Клава утвердительно кивнула головой.
– Пойду к больным. А ты, Клава, как поговоришь, тоже немедленно возвращайся в барак. Тебе не следовало идти так далеко, – тоном, не допускающим возражений, закончила медсестра. И по вытоптанной среди мерзлых кочек тропинке пошла в сторону заимки.
– Присядьте, отдохните. Сестра права, я вас провожу до барака, – усаживая Клаву на свой чемоданчик, говорил Северцев.
Клава все молчала, неотрывно глядя на него ничего не выражающими, опустошенными глазами.
– Я понимаю, с вами стряслось несчастье, но до свадьбы все заживет. Золото огнем искушается, а человек напастями, – пытался пошутить Михаил Васильевич, даже улыбнулся ей, но получилась улыбка растерянной, напряженной.
И вдруг Клаву словно прорвало – она закричала, по-бабьи заголосила и, хватая открытым ртом холодный воздух, сползла с чемодана на пожелтевший, заиндевелый мох…
Михаил Васильевич, не зная, что с ней, что надо делать, поднял ее и, поддерживая под локоть, повел к рубленой избушке, где на разбросанном на полу сене лежали обгоревшие.
Избушка напомнила точно такую же хатенку, в которой он познакомился с Клавой, когда первый раз прилетел на север к Валерии.
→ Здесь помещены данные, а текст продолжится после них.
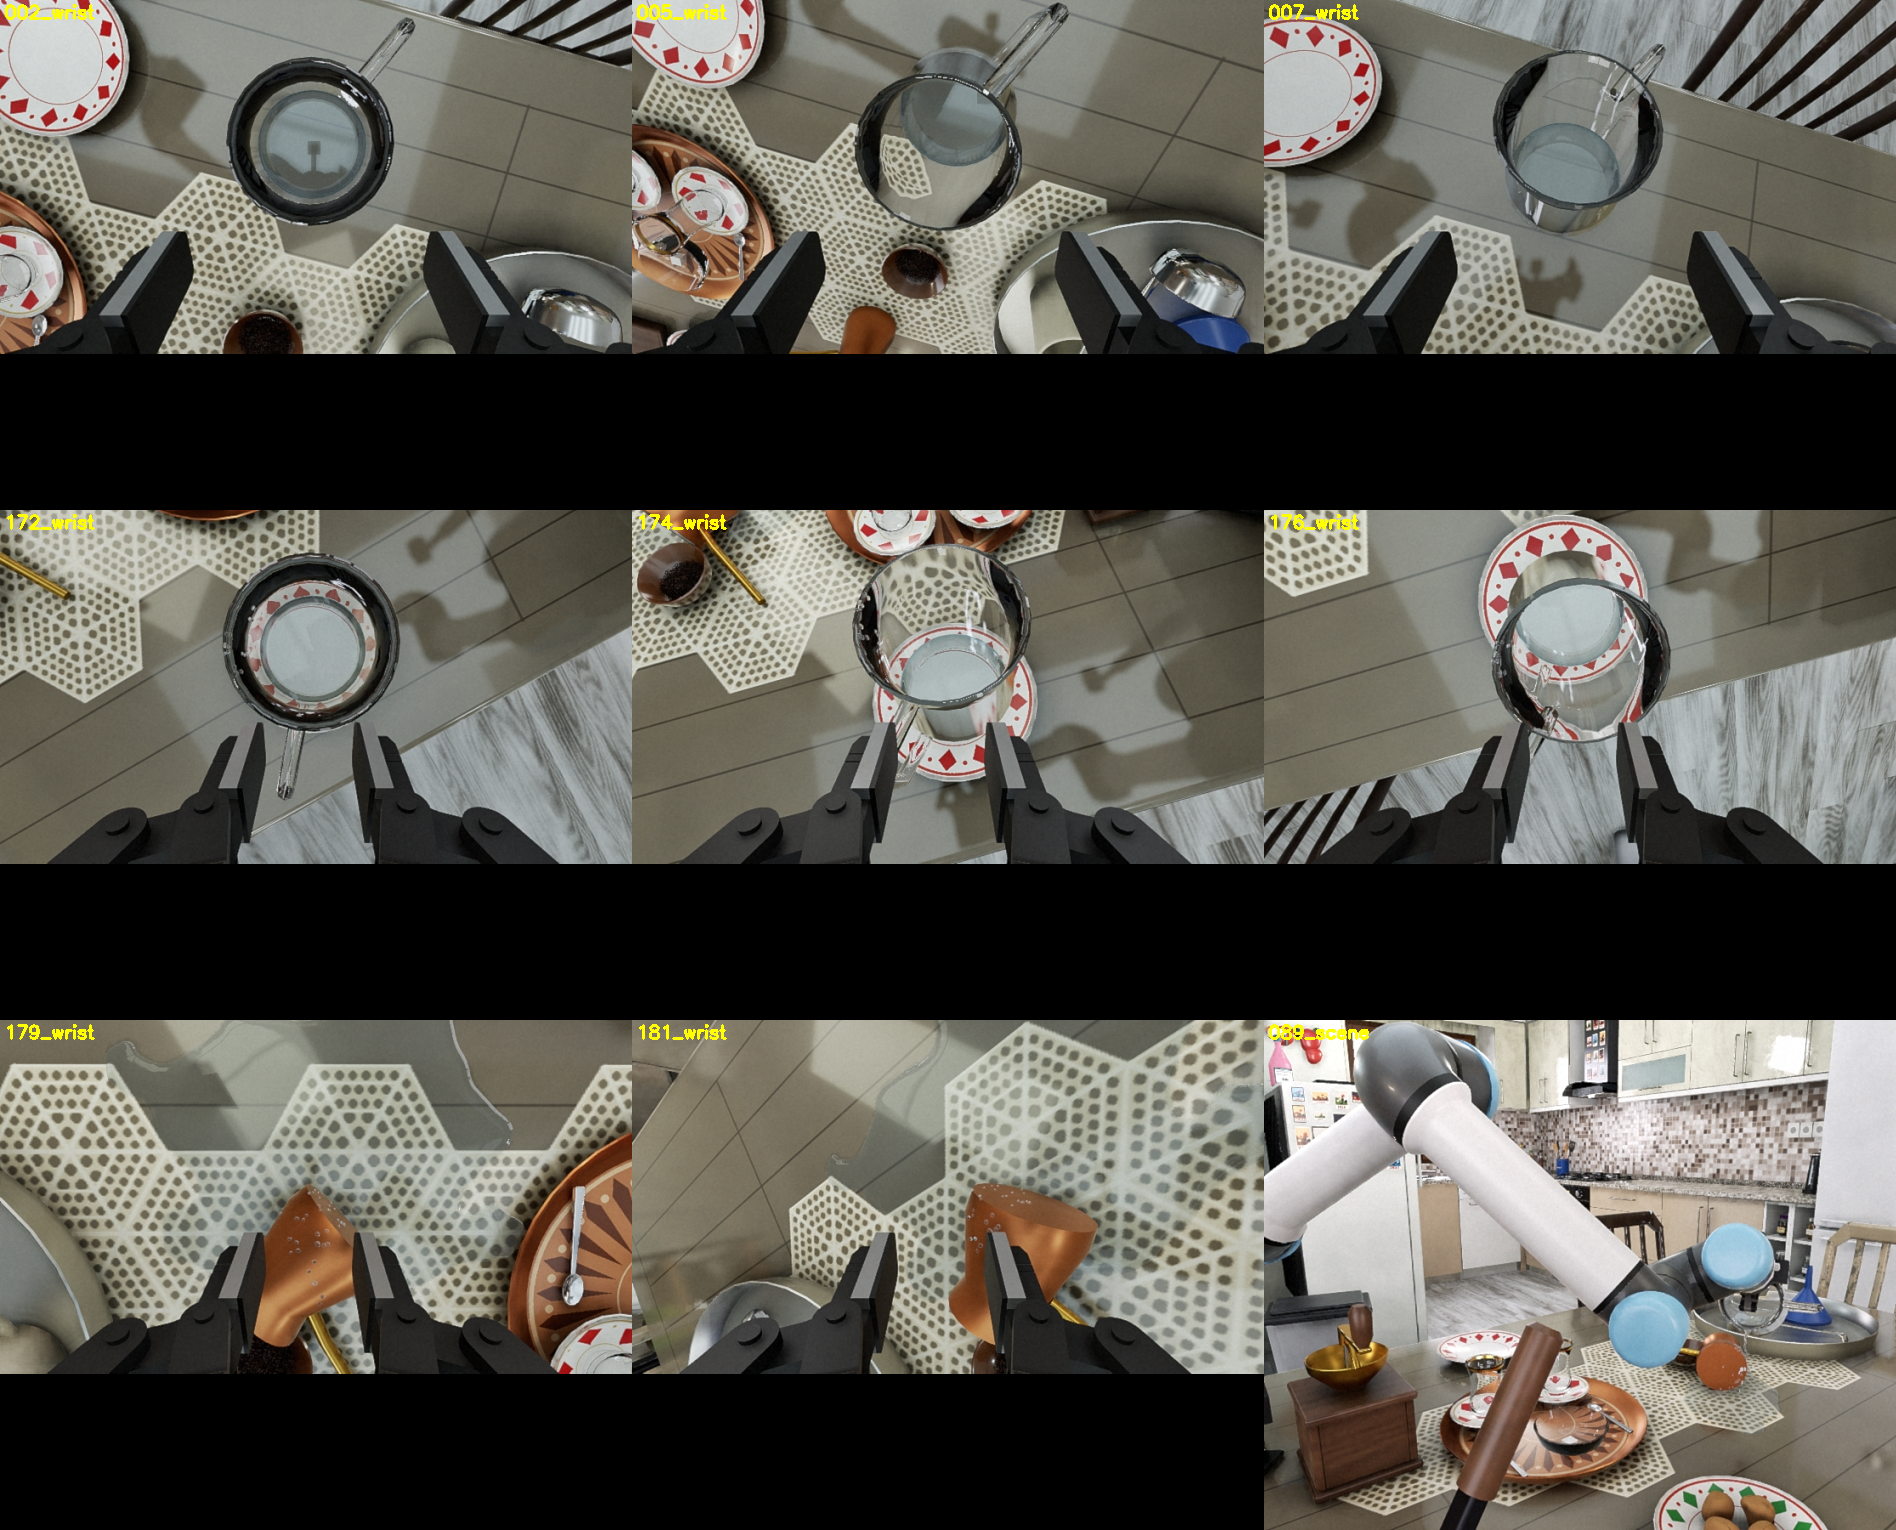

Но чего-то недоставало в этой… Он понял: железной печки, радиостанции и буйного ветра с далекой Чукотки, который тогда колотил в стену, ветра, прилетевшего с замерзших равнин, покрытых твердым, гладким, словно вылизанным, снегом.
Плечи Клавы вздрагивали, она кусала свою руку, чтобы сдержать рыдания. Северцев уже понял: случилось страшное… Но ждал, когда она заговорит первая. А вдруг он не прав?.. Может же быть так, что просто физическая боль терзает несчастную девушку!..
Всхлипывая, растирая по измазанному гарью лицу слезы, Клава села на чемодан и выдавила из себя:
– Нет больше нашей Валерии Сергеевны…
Михаил Васильевич почувствовал, что ноги стали ватными. В уши хлынул звон. Но он постарался устоять на ногах.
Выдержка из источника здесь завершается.